This summer I finally bit the bullet. I have stared longingly at ever BeForever Samantha since she was released. I have a Samantha, my very first doll in fact, but she’s an infuriating blend of “old” and “not actually my childhood doll.” As a teenager, I sent my PC 1994 Samantha to the doll hospital because her hair was a total rat’s nest. She came back with an early Mattel head which has faded over time. So I lack the total attachment to her I ought to have with my childhood doll, but there’s enough attachment there that I haven’t found myself able to just get rid of her! The thought seems beastly. It just seems so unfair to pass her along or stick her in the closet when she’s the doll who started it all, the doll who’s stuck with me all these years, even if its not her true head…
Yes, I’ve thought about hunting down a 1994 Samantha on eBay. But that would still leave me with the question of what to do with this Samantha. I’ve debated this back and forth for like two years by this point, and this summer saw someone getting rid of their BeForever Samantha at a steal. So I brought her home and figured I’d decide what to do with her once I had her in hand. Maybe the old doll would get rewigged as a different girl and this girl would become Samantha. Maybe having the new girl would awaken an appreciation in me for the old. Maybe I’d love the new one so much I could retire the old one to the closet until I decided what to do.
Well, perhaps unsurprisingly, the nostalgic collector in me won out. After a couple months of continuing to debate, and trading their clothes, and trying to force myself to make a call… everyone stays. Old Samantha maintains her reign as old Samantha. BeForever Samantha just looks too shiny and modern next to my old Nellie doll. She and Nellie were… a bit stiff with each other, to be honest.
But BeForever Samantha can’t go either!
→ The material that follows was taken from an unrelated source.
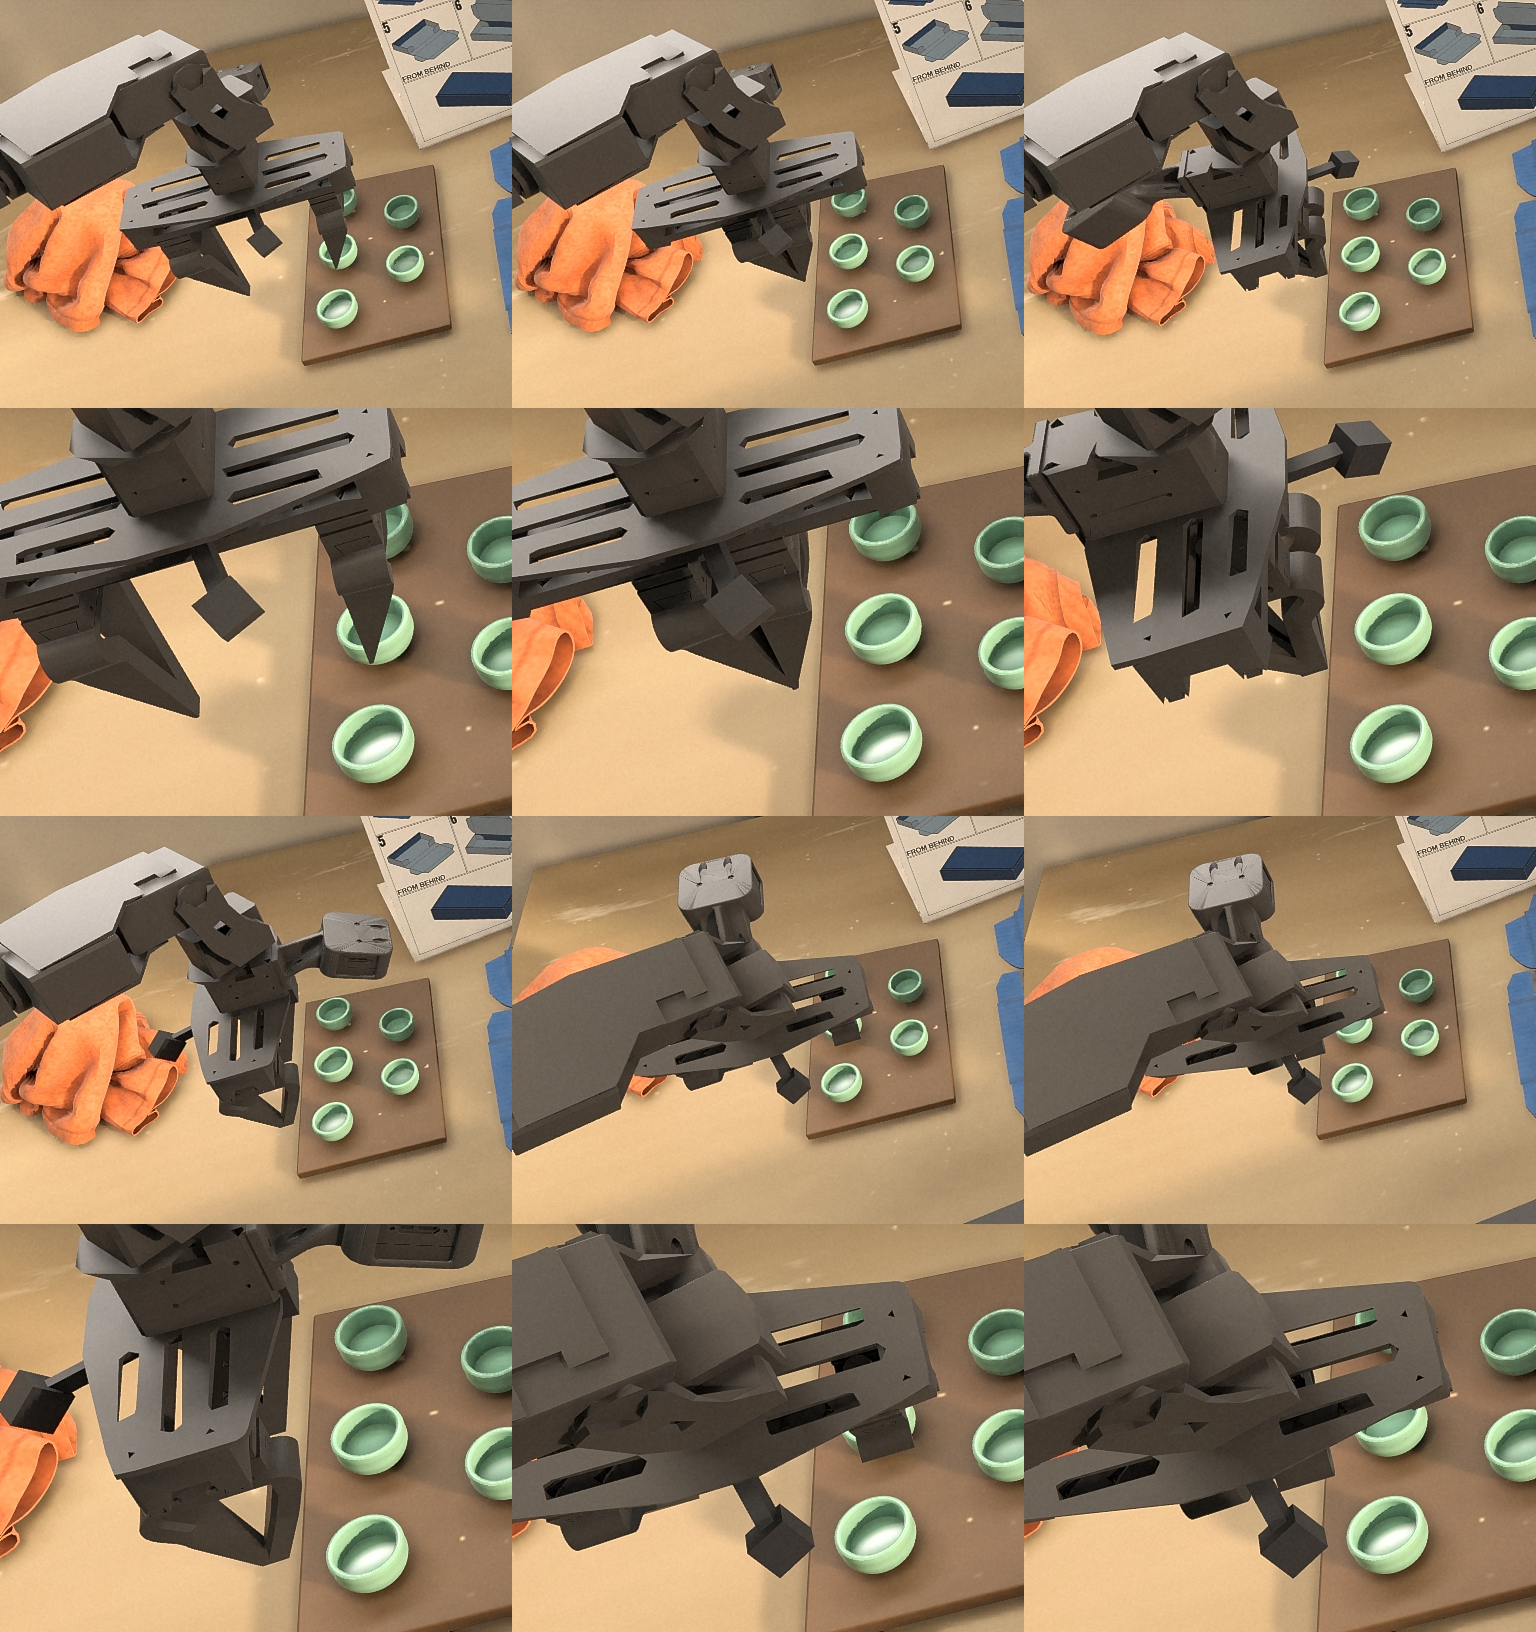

She’s one of the dolls I most like to just stare at. She’s so pretty. She actually instills a strong childhood nostalgia in me, perhaps because as a little girl I switched my Samantha back and forth in time with ease. So I decided to make her a sort of representative of my childhood after all. I briefly thought about actually making her a 90s doll and dressing her in only the clothing I remember seeing in the American Girl catalog as a kid… but let’s be honest, the 90s were not a prime time for fashion. While I would kind of love a quirky, spunky 90s doll, this doll felt to dainty and pretty to be forced into that roll.
So instead… she’s just a sort of stand-in for young me. She likes the things I liked as a child –writing, gymnastics, reading Animorphs, etc. I dress her in whatever the hell I want. Personality-wise, she’s creative and bossy and out-going like I was.And she makes me happy to look at, like some little innocent, uncomplicated part of my childhood got preserved through this doll who didn’t actually live it, unlike my beat up old Samantha who shows her stains and scars, haha.
And she’s named Annabel, not only because I would have found a haunted doll fascinating as a kid, but because my mom always called me Jessica Annabel when I was being goofy, even though my middle name is only Anne and I go by Jessa now.